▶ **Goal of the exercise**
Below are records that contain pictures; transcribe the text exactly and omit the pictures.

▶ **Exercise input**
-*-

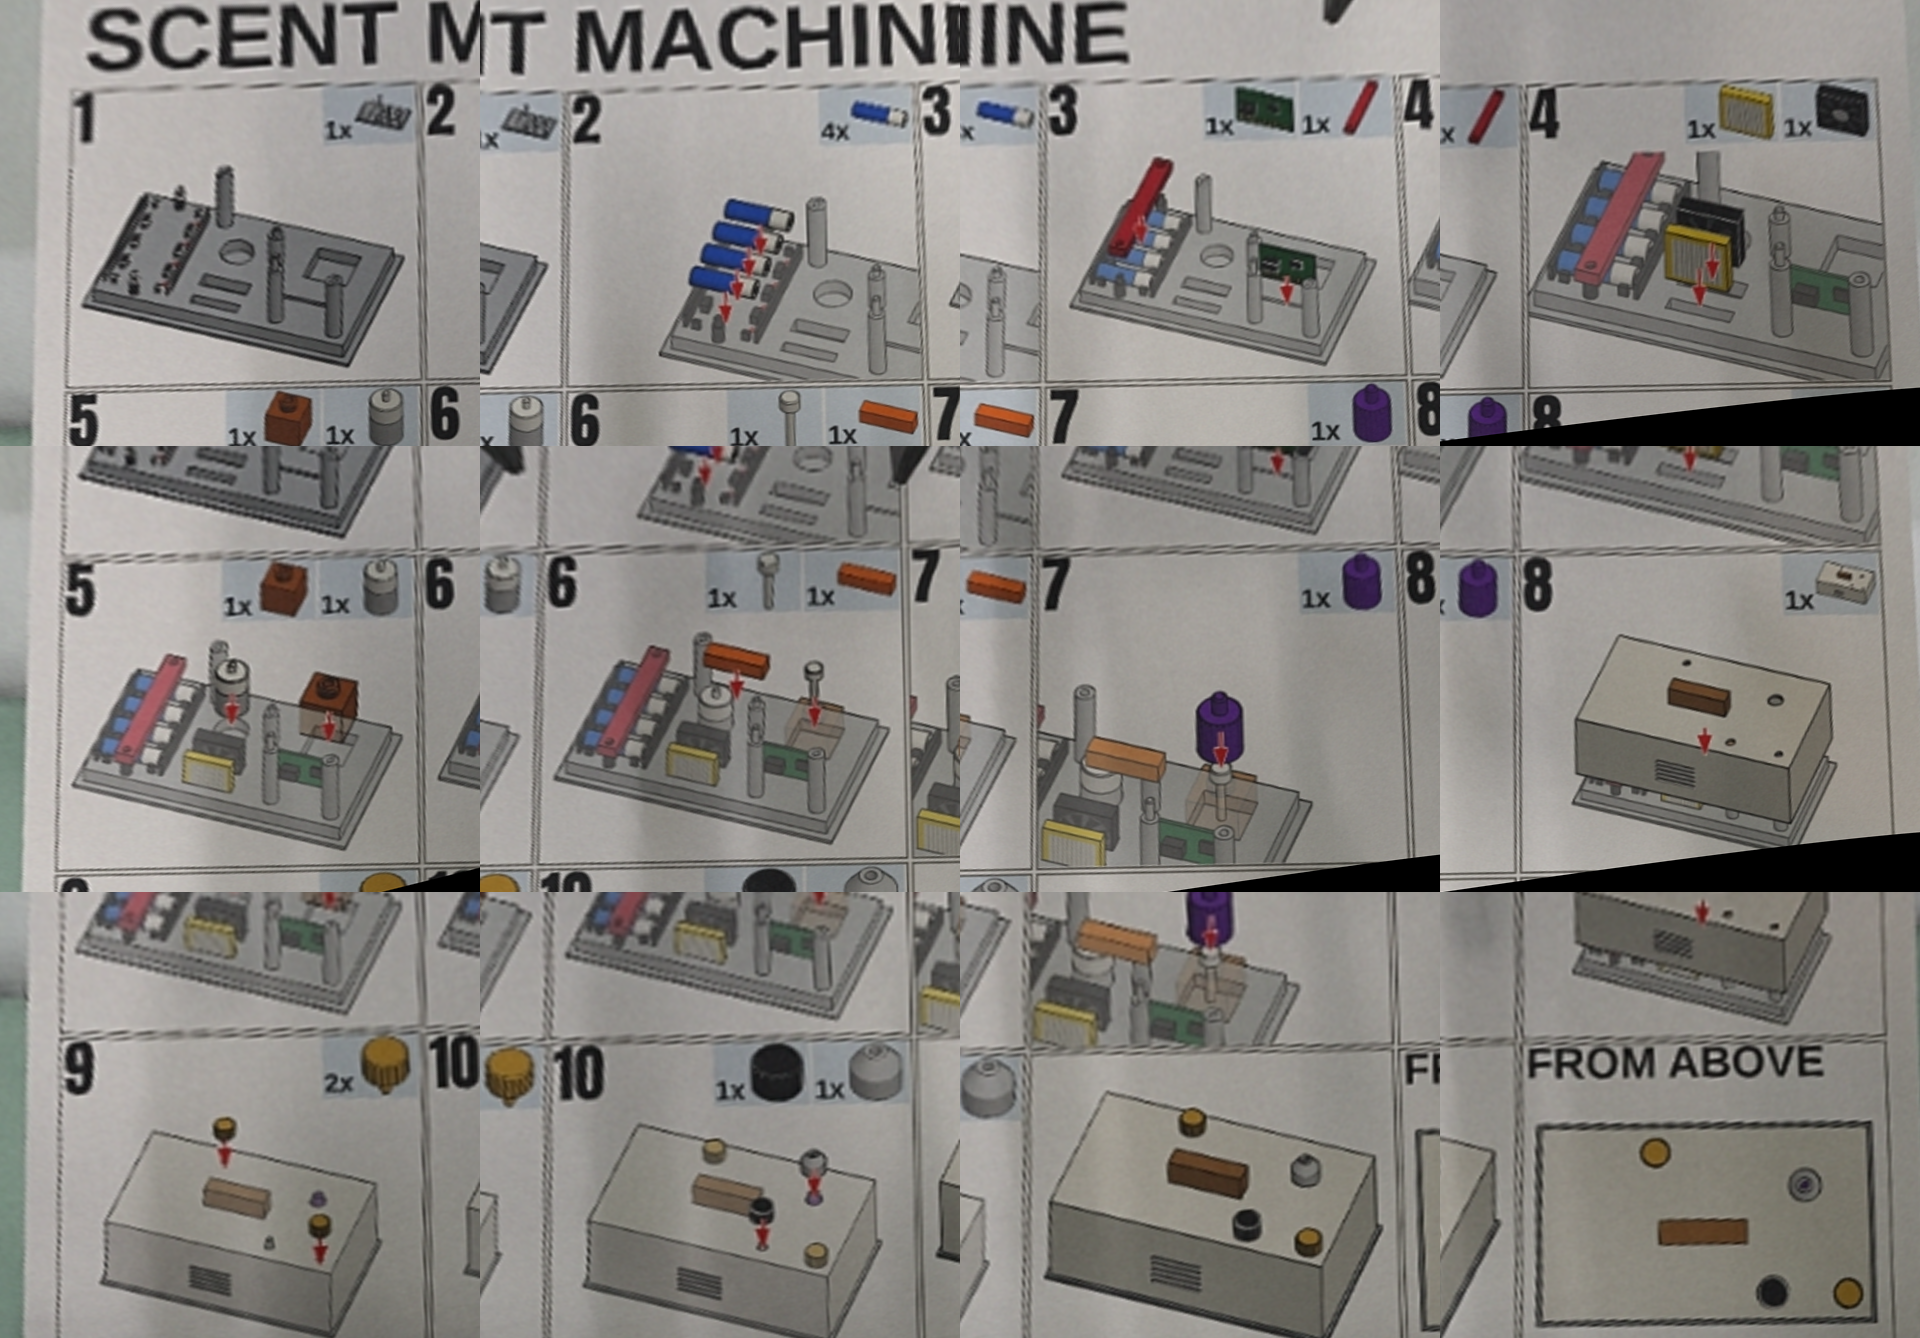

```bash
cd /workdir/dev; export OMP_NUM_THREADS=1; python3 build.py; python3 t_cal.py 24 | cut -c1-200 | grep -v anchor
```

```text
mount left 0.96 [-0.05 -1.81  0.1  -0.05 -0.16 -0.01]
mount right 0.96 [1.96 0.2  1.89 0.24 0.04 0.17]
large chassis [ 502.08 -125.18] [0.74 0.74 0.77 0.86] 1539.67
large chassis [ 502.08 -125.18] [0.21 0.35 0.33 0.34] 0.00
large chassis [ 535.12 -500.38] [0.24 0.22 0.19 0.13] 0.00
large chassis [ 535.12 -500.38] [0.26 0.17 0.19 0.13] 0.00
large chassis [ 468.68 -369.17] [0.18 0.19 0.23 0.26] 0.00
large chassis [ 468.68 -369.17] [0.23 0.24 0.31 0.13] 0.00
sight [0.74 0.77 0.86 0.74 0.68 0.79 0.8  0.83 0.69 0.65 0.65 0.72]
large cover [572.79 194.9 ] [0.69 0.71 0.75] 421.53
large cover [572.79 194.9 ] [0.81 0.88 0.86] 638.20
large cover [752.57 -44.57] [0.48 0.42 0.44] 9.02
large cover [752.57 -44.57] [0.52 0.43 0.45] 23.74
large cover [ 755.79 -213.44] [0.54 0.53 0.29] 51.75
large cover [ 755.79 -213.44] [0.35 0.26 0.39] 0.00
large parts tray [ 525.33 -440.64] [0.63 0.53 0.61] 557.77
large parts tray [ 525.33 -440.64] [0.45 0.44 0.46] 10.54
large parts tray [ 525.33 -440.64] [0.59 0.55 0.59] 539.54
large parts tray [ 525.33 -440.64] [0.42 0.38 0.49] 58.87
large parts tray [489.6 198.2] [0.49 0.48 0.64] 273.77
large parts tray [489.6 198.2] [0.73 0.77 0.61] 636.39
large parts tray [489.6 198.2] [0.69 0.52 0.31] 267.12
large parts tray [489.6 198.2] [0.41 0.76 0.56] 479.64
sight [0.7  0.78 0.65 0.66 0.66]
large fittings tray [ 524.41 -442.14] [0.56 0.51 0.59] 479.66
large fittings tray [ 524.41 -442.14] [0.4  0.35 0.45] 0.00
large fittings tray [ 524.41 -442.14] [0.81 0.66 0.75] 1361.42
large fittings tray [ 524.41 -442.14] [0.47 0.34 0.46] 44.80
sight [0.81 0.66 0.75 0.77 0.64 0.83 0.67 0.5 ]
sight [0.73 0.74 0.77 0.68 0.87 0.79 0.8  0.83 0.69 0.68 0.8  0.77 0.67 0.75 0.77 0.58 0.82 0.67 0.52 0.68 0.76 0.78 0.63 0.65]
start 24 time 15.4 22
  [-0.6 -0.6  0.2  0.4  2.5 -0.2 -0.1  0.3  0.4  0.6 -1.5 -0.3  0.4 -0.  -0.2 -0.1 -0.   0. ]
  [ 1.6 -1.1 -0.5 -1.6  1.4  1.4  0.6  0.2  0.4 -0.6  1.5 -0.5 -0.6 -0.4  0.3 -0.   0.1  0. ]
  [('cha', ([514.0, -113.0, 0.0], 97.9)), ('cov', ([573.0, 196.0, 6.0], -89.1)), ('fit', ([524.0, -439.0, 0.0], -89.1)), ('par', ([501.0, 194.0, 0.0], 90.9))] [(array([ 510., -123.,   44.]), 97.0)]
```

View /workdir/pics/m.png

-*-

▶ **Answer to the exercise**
```bash
cd /workdir/dev; export OMP_NUM_THREADS=1; python3 build.py; python3 t_cal.py 24 | cut -c1-200 | grep -v anchor
```

```text
mount left 0.96 [-0.05 -1.81  0.1  -0.05 -0.16 -0.01]
mount right 0.96 [1.96 0.2  1.89 0.24 0.04 0.17]
large chassis [ 502.08 -125.18] [0.74 0.74 0.77 0.86] 1539.67
large chassis [ 502.08 -125.18] [0.21 0.35 0.33 0.34] 0.00
large chassis [ 535.12 -500.38] [0.24 0.22 0.19 0.13] 0.00
large chassis [ 535.12 -500.38] [0.26 0.17 0.19 0.13] 0.00
large chassis [ 468.68 -369.17] [0.18 0.19 0.23 0.26] 0.00
large chassis [ 468.68 -369.17] [0.23 0.24 0.31 0.13] 0.00
sight [0.74 0.77 0.86 0.74 0.68 0.79 0.8  0.83 0.69 0.65 0.65 0.72]
large cover [572.79 194.9 ] [0.69 0.71 0.75] 421.53
large cover [572.79 194.9 ] [0.81 0.88 0.86] 638.20
large cover [752.57 -44.57] [0.48 0.42 0.44] 9.02
large cover [752.57 -44.57] [0.52 0.43 0.45] 23.74
large cover [ 755.79 -213.44] [0.54 0.53 0.29] 51.75
large cover [ 755.79 -213.44] [0.35 0.26 0.39] 0.00
large parts tray [ 525.33 -440.64] [0.63 0.53 0.61] 557.77
large parts tray [ 525.33 -440.64] [0.45 0.44 0.46] 10.54
large parts tray [ 525.33 -440.64] [0.59 0.55 0.59] 539.54
large parts tray [ 525.33 -440.64] [0.42 0.38 0.49] 58.87
large parts tray [489.6 198.2] [0.49 0.48 0.64] 273.77
large parts tray [489.6 198.2] [0.73 0.77 0.61] 636.39
large parts tray [489.6 198.2] [0.69 0.52 0.31] 267.12
large parts tray [489.6 198.2] [0.41 0.76 0.56] 479.64
sight [0.7  0.78 0.65 0.66 0.66]
large fittings tray [ 524.41 -442.14] [0.56 0.51 0.59] 479.66
large fittings tray [ 524.41 -442.14] [0.4  0.35 0.45] 0.00
large fittings tray [ 524.41 -442.14] [0.81 0.66 0.75] 1361.42
large fittings tray [ 524.41 -442.14] [0.47 0.34 0.46] 44.80
sight [0.81 0.66 0.75 0.77 0.64 0.83 0.67 0.5 ]
sight [0.73 0.74 0.77 0.68 0.87 0.79 0.8  0.83 0.69 0.68 0.8  0.77 0.67 0.75 0.77 0.58 0.82 0.67 0.52 0.68 0.76 0.78 0.63 0.65]
start 24 time 15.4 22
  [-0.6 -0.6  0.2  0.4  2.5 -0.2 -0.1  0.3  0.4  0.6 -1.5 -0.3  0.4 -0.  -0.2 -0.1 -0.   0. ]
  [ 1.6 -1.1 -0.5 -1.6  1.4  1.4  0.6  0.2  0.4 -0.6  1.5 -0.5 -0.6 -0.4  0.3 -0.   0.1  0. ]
  [('cha', ([514.0, -113.0, 0.0], 97.9)), ('cov', ([573.0, 196.0, 6.0], -89.1)), ('fit', ([524.0, -439.0, 0.0], -89.1)), ('par', ([501.0, 194.0, 0.0], 90.9))] [(array([ 510., -123.,   44.]), 97.0)]
```

View /workdir/pics/m.png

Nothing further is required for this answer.